As circunstâncias extraordinárias relacionadas com o covid-19 afetam diretamente os contratos de concessão.

27/3/2020

 

Objeto

As circunstâncias extraordinárias relacionadas com o covid-19 afetam diretamente os contratos de concessão. Há uma multiplicidade de fatores que se conjugam, alguns derivados dos fatos, outros das medidas estatais adotadas para fazer frente a eles.

A amplitude assumida pela crise e a velocidade com que se alteram as condições impõem às concessionárias condutas incontornáveis. No âmbito dos contratos de concessão, a situação implica o rompimento da equação econômico-financeira e o direito à sua recomposição.

Contexto

A propagação do coronavírus Covid-19 assumiu dimensão pública sem precedentes modernos. Tal como em ocasiões anteriores, como o surto de H1N1 em 2009, a OMS - Organização Mundial da Saúde declarou seu caráter de pandemia em 11 de março de 2020.

Uma conjugação de circunstâncias possivelmente relacionadas com a doença em si, a facilidade da troca de informações e as características demográficas da população atingida tornaram-na um fenômeno de gravidade inquestionável.

A percepção de insegurança em face da crise provocou reações intensas de governos em todo o mundo. No Brasil, surgiram atos estatais de várias naturezas e efeitos.

A lei 13.979, depois alterada pela MP 926 e regulamentada pelo decreto 10.282, pretendeu coordenar os esforços do Poder Público na reação à crise. Mas competências públicas vêm sendo invocadas também por estados e municípios, agências reguladoras e outros entes, de modo legítimo e proporcional ou não, para adotar medidas de contenção do contágio, de quarentena ou de garantia de estruturas mínimas de saúde.
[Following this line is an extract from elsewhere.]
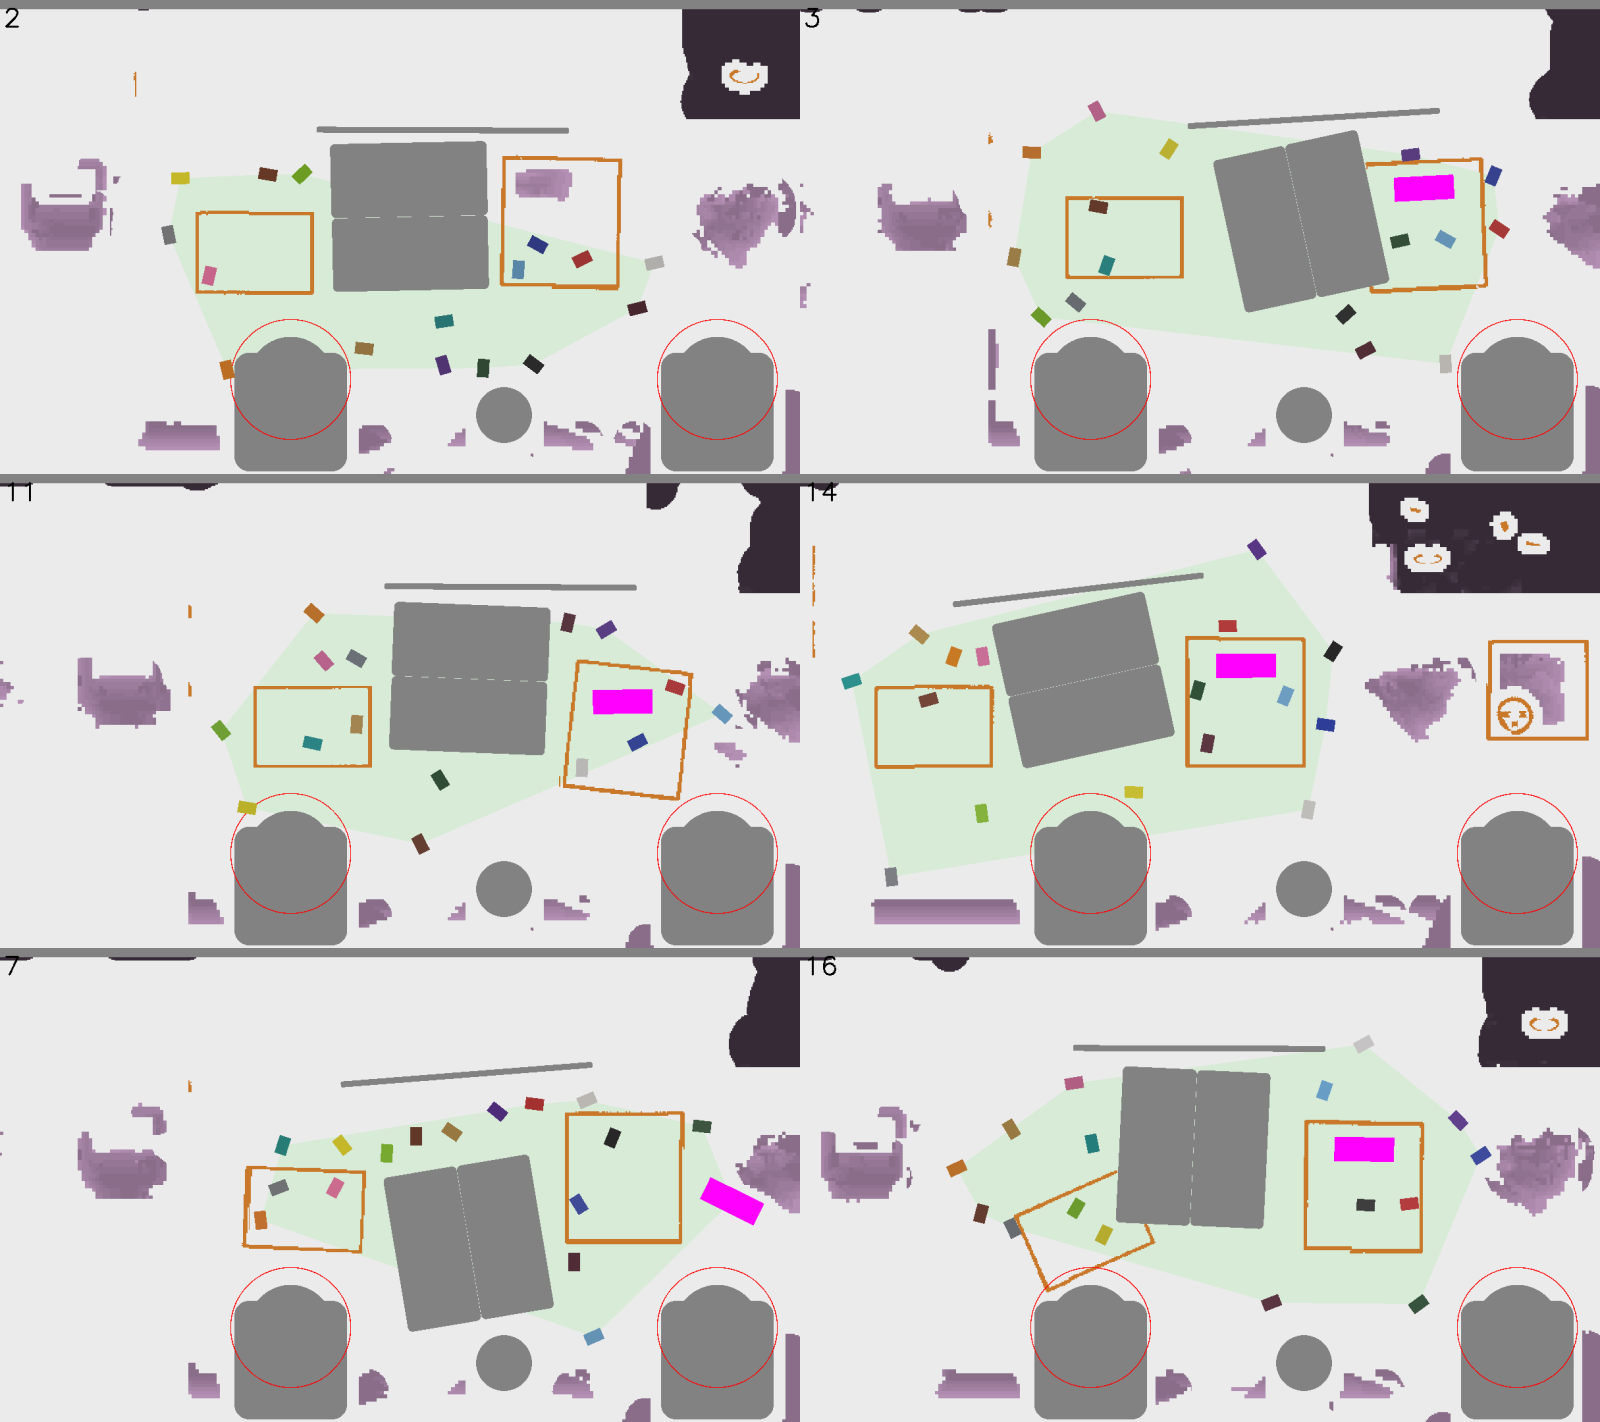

Qualquer que seja a explicação para a origem da crise, seus efeitos atuais e futuros são reais, graves e possivelmente duradouros, resultantes de circunstâncias extraordinárias, imprevisíveis, alheias ao controle dos particulares e em grande medida vinculadas a iniciativas estatais.

Matriz contratual de risco

Cada contrato de concessão, implícita ou explicitamente, contém uma alocação de riscos. A alocação ideal (ótima) é a que atribui o risco à parte que tem melhores condições de gerenciá-lo.

Bem por isso, os riscos ligados à força maior, caso fortuito e aos chamados fato do príncipe ou fato da administração são tipicamente assumidos pelo Poder Público.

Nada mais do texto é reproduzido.